That is why Filer, 84, received the Vivian Washington Filer Award from the City of Gainesville during an awards ceremony in May.

Vivian Filer City of Gainesville historian
Photo by Suzette Cook Vivian Filer is the chair and founder of the Cotton Club Museum and Cultural Center board

“I was shocked when I looked at the program and I thought ‘Vivian Washington Filer Award, what is that?’” Filer said during a recent interview at the Cotton Club Museum building.

The award was established to recognize an individual who has championed the preservation of the unique cultural and physical heritage of Gainesville’s residents and neighborhoods, either through professional or volunteer efforts.

Filer said she called Kauffman over to ask about what she had read and was informed that the award would be established upon Filer being presented with it on May 25 during a ceremony at the Matheson History Museum.

Filer, a retired nurse and 1956 graduate of Lincoln High School, said she leaned on the knowledge of others during the process of refurbishing the Cotton Club building because, “I was a nurse back then. I knew about saving lives, not saving buildings.”

In 1995, Filer’s church purchased the 1.8 acres that the Cotton Club building sits on at 837 SE Seventh Avenue in Gainesville. She helped form a board of directors which wrote a grant proposal for a feasibility study. The state awarded them $5,000 for the study, a first step in the restoration of historic buildings.

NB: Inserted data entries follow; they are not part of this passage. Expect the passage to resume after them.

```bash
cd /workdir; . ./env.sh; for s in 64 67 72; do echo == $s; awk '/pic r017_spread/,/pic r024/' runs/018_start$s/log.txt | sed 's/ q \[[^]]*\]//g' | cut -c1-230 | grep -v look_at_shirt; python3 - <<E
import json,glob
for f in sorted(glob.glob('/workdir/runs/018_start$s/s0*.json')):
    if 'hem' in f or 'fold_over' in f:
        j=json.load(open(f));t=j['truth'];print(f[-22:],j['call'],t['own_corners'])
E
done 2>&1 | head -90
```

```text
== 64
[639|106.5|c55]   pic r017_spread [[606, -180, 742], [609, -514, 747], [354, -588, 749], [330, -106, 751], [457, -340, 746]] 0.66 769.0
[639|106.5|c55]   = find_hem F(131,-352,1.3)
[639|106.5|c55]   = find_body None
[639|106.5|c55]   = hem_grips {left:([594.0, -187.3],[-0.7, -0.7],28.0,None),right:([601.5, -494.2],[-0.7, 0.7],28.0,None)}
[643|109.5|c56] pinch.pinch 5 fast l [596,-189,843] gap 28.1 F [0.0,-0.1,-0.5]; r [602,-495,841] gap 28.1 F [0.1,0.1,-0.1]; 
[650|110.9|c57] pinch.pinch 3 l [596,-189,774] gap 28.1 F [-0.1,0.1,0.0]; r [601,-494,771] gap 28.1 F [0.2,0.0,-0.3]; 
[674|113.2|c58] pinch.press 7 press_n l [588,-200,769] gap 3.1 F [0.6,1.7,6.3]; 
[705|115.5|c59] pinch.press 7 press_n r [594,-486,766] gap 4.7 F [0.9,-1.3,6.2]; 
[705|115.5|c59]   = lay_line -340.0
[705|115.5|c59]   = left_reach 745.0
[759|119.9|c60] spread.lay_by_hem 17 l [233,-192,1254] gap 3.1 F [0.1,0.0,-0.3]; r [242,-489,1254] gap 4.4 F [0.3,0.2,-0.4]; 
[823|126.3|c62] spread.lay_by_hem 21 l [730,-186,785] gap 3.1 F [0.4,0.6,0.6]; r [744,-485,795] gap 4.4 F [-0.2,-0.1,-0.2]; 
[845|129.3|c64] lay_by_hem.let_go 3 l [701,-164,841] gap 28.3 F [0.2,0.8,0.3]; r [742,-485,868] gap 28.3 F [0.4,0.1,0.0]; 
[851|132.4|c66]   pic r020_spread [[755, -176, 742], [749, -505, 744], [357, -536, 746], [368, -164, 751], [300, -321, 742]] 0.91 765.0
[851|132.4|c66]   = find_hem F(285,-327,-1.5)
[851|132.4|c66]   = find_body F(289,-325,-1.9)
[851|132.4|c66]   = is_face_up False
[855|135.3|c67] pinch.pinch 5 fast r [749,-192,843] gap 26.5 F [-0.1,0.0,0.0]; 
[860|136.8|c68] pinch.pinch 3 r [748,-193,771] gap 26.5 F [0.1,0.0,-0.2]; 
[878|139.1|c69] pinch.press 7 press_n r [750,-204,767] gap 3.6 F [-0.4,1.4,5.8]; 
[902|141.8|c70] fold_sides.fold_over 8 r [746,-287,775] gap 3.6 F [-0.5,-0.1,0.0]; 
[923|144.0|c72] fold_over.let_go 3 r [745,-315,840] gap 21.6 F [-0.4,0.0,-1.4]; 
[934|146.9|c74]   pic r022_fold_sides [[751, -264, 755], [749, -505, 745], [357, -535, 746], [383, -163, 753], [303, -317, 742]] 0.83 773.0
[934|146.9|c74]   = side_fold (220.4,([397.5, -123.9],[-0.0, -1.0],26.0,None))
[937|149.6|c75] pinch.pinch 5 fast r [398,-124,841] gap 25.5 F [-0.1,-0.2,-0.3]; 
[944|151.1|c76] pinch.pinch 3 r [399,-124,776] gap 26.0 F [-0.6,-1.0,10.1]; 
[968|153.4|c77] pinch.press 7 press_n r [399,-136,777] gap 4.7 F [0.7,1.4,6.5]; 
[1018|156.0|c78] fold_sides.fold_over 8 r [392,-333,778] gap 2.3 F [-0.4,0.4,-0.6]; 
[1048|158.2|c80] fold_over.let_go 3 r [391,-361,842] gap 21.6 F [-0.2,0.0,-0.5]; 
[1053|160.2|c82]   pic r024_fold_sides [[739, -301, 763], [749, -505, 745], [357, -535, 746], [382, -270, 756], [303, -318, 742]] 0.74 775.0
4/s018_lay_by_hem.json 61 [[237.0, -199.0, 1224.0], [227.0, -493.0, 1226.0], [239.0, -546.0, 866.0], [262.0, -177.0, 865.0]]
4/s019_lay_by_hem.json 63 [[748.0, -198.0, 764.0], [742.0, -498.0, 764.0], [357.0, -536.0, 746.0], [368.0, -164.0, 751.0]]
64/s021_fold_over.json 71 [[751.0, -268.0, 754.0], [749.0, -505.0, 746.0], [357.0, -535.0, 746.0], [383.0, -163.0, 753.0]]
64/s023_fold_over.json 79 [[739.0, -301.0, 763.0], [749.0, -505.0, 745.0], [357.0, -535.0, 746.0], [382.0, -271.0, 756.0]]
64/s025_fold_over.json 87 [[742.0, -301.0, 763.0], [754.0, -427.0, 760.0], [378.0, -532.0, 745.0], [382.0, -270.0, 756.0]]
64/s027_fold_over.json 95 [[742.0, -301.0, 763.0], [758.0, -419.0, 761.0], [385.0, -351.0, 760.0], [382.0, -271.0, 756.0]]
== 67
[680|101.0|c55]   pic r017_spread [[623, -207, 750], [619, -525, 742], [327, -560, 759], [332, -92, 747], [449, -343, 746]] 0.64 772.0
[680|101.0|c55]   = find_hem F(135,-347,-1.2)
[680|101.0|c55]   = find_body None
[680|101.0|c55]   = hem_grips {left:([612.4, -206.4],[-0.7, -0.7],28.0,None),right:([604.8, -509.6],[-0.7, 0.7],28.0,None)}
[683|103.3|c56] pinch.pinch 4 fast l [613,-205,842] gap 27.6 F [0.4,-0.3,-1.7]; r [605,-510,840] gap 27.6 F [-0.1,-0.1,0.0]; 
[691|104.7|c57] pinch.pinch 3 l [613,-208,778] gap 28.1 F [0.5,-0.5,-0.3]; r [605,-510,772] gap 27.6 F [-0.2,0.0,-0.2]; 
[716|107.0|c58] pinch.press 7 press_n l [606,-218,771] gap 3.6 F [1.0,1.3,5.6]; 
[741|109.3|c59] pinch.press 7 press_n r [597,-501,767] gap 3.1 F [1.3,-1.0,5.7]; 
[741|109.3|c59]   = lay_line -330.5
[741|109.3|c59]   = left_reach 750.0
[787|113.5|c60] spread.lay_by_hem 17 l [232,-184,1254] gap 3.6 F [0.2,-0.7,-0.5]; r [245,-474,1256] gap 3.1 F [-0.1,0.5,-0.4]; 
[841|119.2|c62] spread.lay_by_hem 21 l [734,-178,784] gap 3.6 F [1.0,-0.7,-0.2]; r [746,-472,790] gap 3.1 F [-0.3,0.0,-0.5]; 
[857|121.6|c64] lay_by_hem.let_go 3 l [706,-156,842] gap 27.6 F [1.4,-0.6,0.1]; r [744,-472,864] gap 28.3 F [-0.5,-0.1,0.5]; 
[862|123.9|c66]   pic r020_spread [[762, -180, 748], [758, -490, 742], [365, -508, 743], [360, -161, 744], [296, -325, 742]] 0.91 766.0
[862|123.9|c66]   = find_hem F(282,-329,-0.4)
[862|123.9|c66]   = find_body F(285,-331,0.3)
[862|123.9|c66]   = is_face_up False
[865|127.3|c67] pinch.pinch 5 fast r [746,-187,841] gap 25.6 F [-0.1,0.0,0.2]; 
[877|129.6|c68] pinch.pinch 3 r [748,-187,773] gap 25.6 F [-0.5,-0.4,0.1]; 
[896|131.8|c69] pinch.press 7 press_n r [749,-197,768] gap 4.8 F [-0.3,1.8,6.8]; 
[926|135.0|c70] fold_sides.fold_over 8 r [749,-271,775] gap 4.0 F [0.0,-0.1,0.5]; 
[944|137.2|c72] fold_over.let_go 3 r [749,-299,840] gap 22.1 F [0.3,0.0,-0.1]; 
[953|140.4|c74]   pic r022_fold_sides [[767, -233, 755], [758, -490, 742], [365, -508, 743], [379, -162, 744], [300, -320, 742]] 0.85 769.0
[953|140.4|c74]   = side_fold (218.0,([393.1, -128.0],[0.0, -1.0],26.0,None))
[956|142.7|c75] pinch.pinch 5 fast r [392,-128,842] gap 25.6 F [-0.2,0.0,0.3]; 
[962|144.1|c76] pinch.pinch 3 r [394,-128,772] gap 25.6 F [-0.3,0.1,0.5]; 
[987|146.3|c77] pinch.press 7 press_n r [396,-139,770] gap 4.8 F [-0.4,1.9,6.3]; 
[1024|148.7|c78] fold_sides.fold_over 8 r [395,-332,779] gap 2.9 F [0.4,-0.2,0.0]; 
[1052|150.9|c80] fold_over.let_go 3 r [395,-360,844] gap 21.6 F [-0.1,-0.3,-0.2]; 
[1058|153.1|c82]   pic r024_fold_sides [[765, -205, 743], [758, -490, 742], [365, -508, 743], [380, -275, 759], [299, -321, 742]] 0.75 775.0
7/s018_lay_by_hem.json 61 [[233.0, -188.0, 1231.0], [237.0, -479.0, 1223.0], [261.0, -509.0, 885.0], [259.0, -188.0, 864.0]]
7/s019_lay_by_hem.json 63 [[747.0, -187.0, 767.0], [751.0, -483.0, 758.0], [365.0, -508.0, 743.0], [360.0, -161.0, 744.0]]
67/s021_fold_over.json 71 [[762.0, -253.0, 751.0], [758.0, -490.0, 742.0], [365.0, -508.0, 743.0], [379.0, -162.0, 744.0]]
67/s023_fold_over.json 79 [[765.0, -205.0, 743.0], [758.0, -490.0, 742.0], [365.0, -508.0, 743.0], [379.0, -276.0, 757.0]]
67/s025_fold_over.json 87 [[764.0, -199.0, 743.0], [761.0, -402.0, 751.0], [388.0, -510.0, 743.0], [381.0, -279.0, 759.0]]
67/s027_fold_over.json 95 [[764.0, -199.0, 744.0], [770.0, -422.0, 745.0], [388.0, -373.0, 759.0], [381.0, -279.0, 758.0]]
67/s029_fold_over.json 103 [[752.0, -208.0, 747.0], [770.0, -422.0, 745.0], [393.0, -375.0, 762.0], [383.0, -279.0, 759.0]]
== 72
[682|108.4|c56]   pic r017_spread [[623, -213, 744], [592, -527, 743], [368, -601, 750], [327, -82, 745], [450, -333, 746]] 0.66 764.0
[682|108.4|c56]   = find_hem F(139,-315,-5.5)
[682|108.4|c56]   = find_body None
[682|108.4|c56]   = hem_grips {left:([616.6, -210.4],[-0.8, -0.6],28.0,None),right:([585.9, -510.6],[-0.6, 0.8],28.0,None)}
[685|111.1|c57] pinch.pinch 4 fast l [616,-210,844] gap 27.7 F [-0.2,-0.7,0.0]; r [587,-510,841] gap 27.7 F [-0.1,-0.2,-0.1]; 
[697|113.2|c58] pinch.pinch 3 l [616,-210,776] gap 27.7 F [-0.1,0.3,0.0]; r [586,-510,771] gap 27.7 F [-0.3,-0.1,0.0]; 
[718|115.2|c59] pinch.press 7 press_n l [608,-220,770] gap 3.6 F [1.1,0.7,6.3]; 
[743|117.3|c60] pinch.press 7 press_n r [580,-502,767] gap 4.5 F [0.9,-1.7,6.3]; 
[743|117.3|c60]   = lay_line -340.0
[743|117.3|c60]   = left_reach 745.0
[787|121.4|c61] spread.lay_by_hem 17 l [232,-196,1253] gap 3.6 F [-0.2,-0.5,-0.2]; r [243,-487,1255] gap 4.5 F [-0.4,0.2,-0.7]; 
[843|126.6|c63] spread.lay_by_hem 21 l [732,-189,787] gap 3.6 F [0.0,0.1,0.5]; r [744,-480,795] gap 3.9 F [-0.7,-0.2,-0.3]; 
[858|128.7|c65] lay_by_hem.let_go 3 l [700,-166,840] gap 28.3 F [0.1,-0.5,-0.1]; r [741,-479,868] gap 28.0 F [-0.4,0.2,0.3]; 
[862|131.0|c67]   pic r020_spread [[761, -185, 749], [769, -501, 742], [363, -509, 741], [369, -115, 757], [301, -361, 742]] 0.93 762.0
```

“It showed the building was sound enough to be saved,” said Filer who then set up a meeting for city and county officials to come together and help find a way to restore the building and create a cultural center.

A $350,000 grant awarded by the State Historic Preservation division kick-started the project and the board later secured a nearly $500,000 grant earmarked to complete the restoration.

Filer said she remembers a hole in the corner of the building that had a tree growing up it. She joked that the building had to be restored because it was “growing its own lumber.”

She credits the late Dr. Charles Kibert, a professor at the M.E. Rinker School of Construction Management at the University of Florida, for securing the funds for the remodel through grant applications.

City of Gainesville Historic Preservation Officer Kathleen Kauffman.
Photo by Suzette Cook City of Gainesville Historic Preservation Officer Kathleen Kauffman.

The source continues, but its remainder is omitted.